CAGW Issues Spending Cut of the Week: Weatherization Assistance Program | Council For Citizens Against Government Waste

CAGW Issues Spending Cut of the Week: Weatherization Assistance Program

Press Release

For Immediate Release
May 19, 2011

 

Contact:  Leslie K. Paige 202-467-5334 Luke Gelber 202-467-5318

CAGW Issues Spending Cut of the Week: Weatherization Assistance Program

(Washington, D.C.) – Today, Citizens Against Government Waste (CAGW) issued its weekly spending cut alert aimed at the Weatherization Assistance Program (WAP), a Carter-era Department of Energy (DOE) program originally designed to lower consumers’ energy bills during the 1970s oil crisis. Under the 2009 American Recovery and Reinvestment Act, the program, whose budget had hovered at approximately $250 million for years, received an injection of roughly $5 billion. WAP garnered 57 percent of the vote in this week’s poll of CAGW’s Facebook followers, besting three other spending cuts for the top spot.

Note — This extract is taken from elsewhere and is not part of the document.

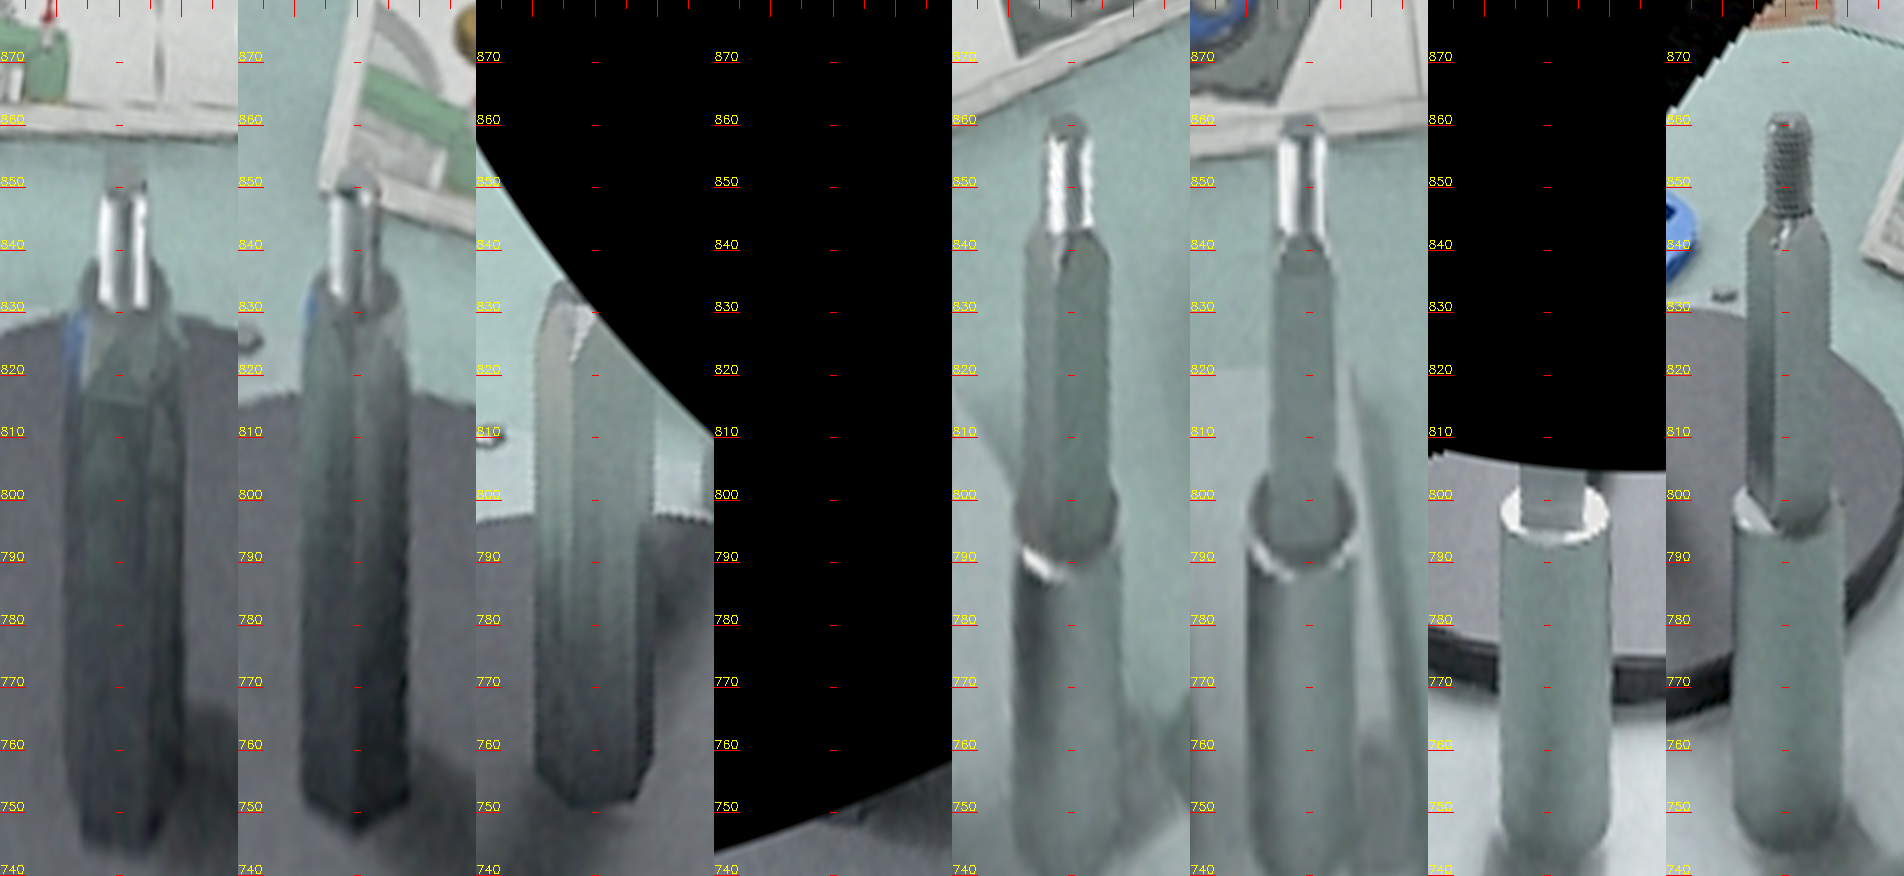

Prior to ARRA, the program had been operating virtually without oversight from DOE. Since its expansion, WAP has left in its wake reports of substandard work, abandoned projects, and fraud. In October 2010, the San Antonio Express News uncovered e-mails indicating that one of the community action agencies charged with administering the stimulus funds asked its contractors to “submit invoices for work that hadn’t been done and falsify documents to cover their tracks.” In December 2010, a Tennessee state audit revealed deficiencies including shoddy workmanship and poor or non-existent documentation on whether applicants met income eligibility requirements on more than half of the homes weatherized under WAP. Delaware, which received $13.7 billion of stimulus, has also reported mismanagement of stimulus funds, but is the only state where WAP has been suspended. Other states such as Florida, Illinois, New Jersey, Pennsylvania, and Virginia have also experienced problems with fraud and mismanagement.

“Even absent the reports of abuse, WAP is not a justifiable government initiative,” said CAGW President Tom Schatz. “It is a transfer program with too many middlemen, and endless opportunities to rip off taxpayers. Americans already have a strong incentive to save money on energy each month and most make improvements to their homes when they believe the benefits outweigh the costs. Individuals make that choice better than bureaucrats.”

Eliminating the Weatherization Assistance Program’s federal funding, which is among the spending cuts advocated by CAGW in its Prime Cuts database, would save taxpayers $320 million in one year and $1.6 billion over five years. Prime Cuts is a compendium of 763 waste-cutting recommendations that would save taxpayers $350 billion in the first year and $2.2 trillion over five years.

Citizens Against Government Waste is a nonpartisan, nonprofit organization dedicated to eliminating waste, fraud, mismanagement and abuse in government. The Spending Cut of the Week calls attention to a federal program that is wasteful or duplicative.